# 3-ph current quest

Discussion in 'General Electronics Chat' started by DYLH, Aug 13, 2013.

1. ### DYLH Thread Starter New Member

Aug 13, 2013
28
1
Hypothetical scenario
380/220v 3-phase wye system.

1-phase load (line to line on phases A B) @ 1900 VA
1-phase load (line to ground on phase A) @ 549 VA

What is the expected current on each phase? How did you arrive at it?

2. ### BillB3857 AAC Fanatic!

Feb 28, 2009
2,451
372
So what have you done or what do you think would be a way to solve your homework problem?

3. ### DYLH Thread Starter New Member

Aug 13, 2013
28
1
I've been out of school for nearly 15 years... don't recall a problem like this. We tended to just take the total VA and divide by the 3 phase voltage to get a total current.. with the assumption that the phases were all relatively balanced.

Speaking w/ people I work with, there seem to be two ways this is done to simplify for a design to figure out feeder current.. so we're trying to reconcile the the rules of thumb with the theoretical application.

Option 1
---------
Divide load per phase by the line to neutral voltage
Phase A = 3693 / 220 = 16.8 A
Phase B = 3144 / 220 = 14.3 A
Phase C = 2194 / 220 = 9.97 A

Option 2
---------

Phase A = 3693 VA
Phase B = 3144 VA
Phase C = 2194 VA

6582 common across all three
6582 / (380 * sqrt(3)) = 10.0 A for A, B, & C

1900 common to A & B
1900 / 380 = 5.0 A additional for A & B

Finally, 549 only on A
549 / 220 = 2.5

Phase A = 10 + 5.0 + 2.5 = 17.5
Phase B = 10 + 5.0 = 15
Phase C = 10

If the total VA on the phases are the same, both give the same result.

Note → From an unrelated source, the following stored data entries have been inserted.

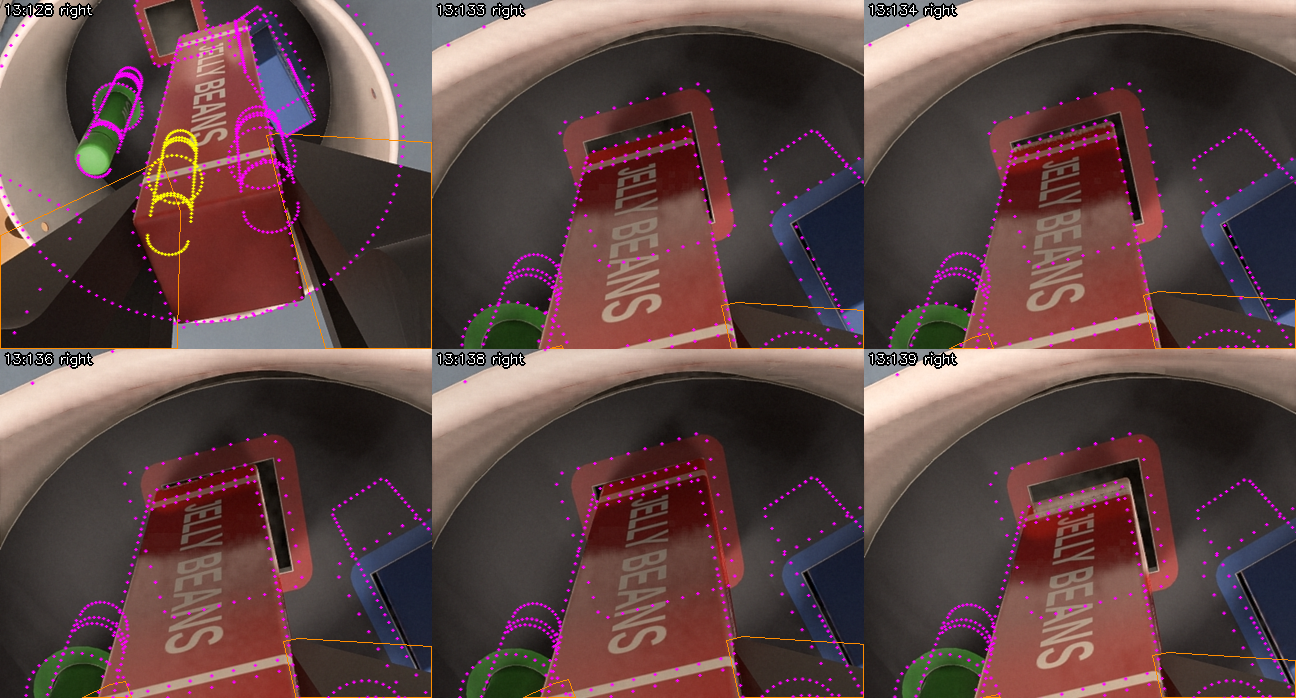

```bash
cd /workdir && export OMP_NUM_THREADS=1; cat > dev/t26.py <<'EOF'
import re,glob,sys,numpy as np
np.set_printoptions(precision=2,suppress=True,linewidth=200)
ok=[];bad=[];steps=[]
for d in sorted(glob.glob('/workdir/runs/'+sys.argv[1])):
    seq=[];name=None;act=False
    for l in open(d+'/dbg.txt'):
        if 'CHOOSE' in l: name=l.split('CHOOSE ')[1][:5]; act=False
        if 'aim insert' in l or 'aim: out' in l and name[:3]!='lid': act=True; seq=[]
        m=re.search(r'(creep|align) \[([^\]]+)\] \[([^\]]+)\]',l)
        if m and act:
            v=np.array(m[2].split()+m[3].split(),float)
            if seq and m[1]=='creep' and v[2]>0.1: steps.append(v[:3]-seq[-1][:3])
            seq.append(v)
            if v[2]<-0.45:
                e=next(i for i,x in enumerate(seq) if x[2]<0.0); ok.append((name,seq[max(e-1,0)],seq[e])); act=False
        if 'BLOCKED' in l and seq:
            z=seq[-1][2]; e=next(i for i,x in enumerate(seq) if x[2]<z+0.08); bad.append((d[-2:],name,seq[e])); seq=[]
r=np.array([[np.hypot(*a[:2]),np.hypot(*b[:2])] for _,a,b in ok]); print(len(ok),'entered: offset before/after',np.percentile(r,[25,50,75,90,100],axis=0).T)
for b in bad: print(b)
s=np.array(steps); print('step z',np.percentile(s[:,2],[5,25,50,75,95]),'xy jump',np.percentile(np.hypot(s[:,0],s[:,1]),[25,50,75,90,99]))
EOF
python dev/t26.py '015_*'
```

Option 2 is more conservative, and 'works' in the scenario where there is only a 5.0 A (380V 1-ph 1900 VA) load on the 3-ph service... the load would be 1900 / 380 = 5.0 A

Option 1 would result in the 380V 1-ph 1900 VA load reporting as 950 / 220 = 4.3 A... that doesn't seem right. How can a 5.0A current turn into 4.3 A without a transformer?

My guess is that neither simplification is 'correct'. What is the real theory here.. how would it work out?

4. ### t_n_k AAC Fanatic!

Mar 6, 2009
5,448
789
The problem requires some attention to the phase displacements of the various currents.

Ignoring the current due to the A line to neutral load for the moment.....

The total VA connected directly across the A-B phases is 6582/3 + 1900 VA or 4094 VA.

If we take the the load A-B load current as the reference phase then the A-B current due to the 4094 VA load would be 4094/380= 10.774 Amps at 0°.

Between B-C and C-A there are equal loadings of 2194 VA equating respectively to currents of 5.774 A at -120° and 5.774 A at -240°.

The line A to neutral current of 549/220 or 2.5 A will lag the A-B load current by 30°. So the total current draw from line A would be

$\text{I_A=I_{AB}-I_{CA}+I_{AN}=10.774\angle{0^o} - 5.774\angle{(-240^o)}+2.5\angle{(-30^o)}=17.02\angle(-21.55^o) \ Amps}$

The other currents can be found by similar reasoning.